Abrió la puerta, entró en la habitación y la cerró con llave. El mobiliario se reducía a una silla, la cama y una estrecha ventana a través de la que llegaban los ecos amortiguados de las risas y las conversaciones en la cantina.

Quinn se quitó el sombrero y lo dejó sobre la silla. Se mesó su espeso cabello rubio y se acercó a la cama. Sobre una colcha de vivos colores que cubría la cama a medio hacer yacía dormida una preciosa joven de cabello largo y oscuro. Tenía larguísimas pestañas, negras y espesas, y mejillas sonrosadas. Su piel casi transparente contrastaba con unos labios rojo intenso. Vestía una fina blusa como las que usan las campesinas que dejaban adivinar unos pequeños senos duros y firmes. De su estrecha cintura partían unas caderas suavemente redondeadas y unas piernas largas y finas. Iba descalza. «Bonitos pies», pensó Quinn.

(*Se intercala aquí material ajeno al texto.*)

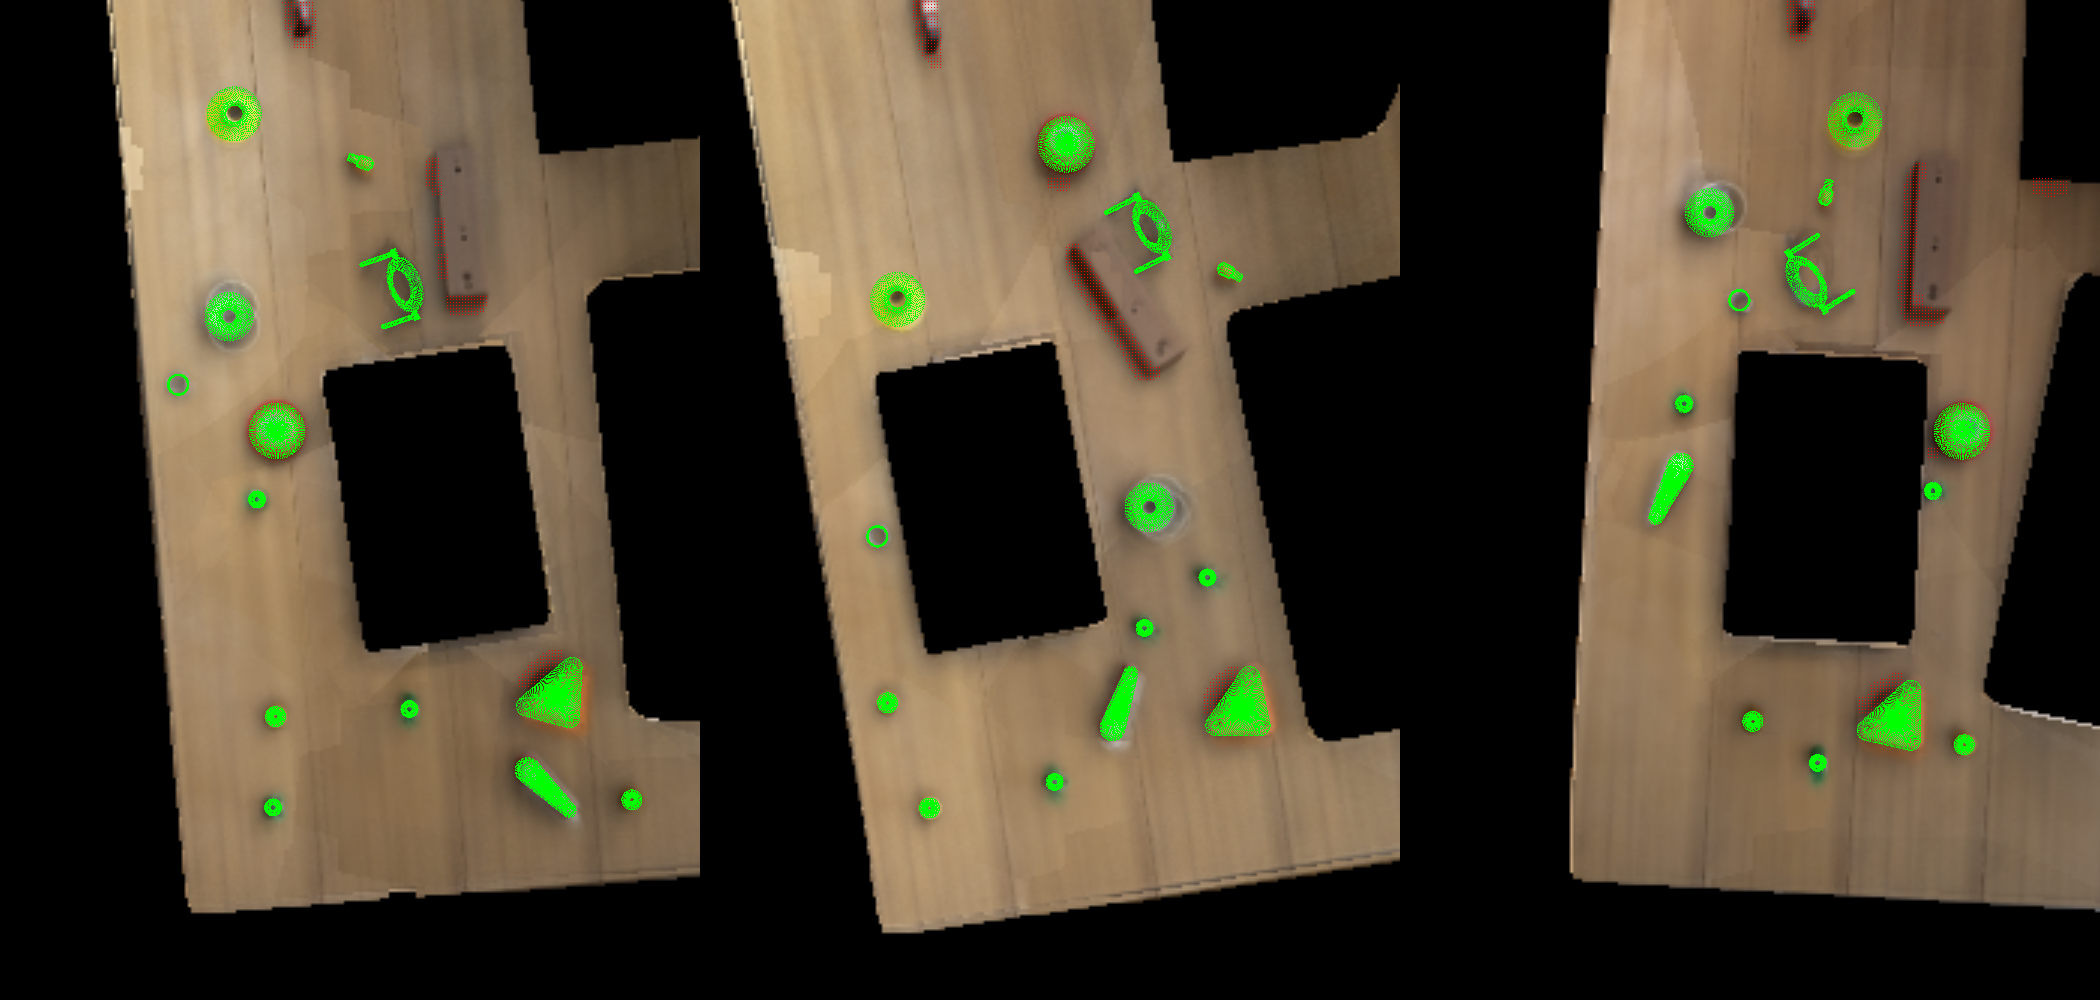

Se arrodilló junto a la cama y le acarició los pechos. Eran tan firmes como parecían. No llevaba nada debaj o de la blusa y el contacto hizo que sus pezones se endurecieran. Gimió, se movió un poco y su rostro se contrajo en una mueca de dolor.

-Despierta, preciosa-dijo Quinn sacudiéndola suavemente-. Ciertamente, eres una belleza.

Un minuto después abrió unos enormes ojos azules. Quinn la miró sorprendido.

Nunca había visto una mejicana de piel tan clara y ojos azules.

La muchacha le miró sin comprender. Separó sus labios resecos e intentó tragar saliva pero tenía la garganta seca.

-Agua -pidió.

Quinn miró alrededor pero no había nada para beber. Sacó la botella de whisky y se la ofreció.

-Me duele la cabeza-se quejó ella mientras Quinn le ayudaba a incorporarse.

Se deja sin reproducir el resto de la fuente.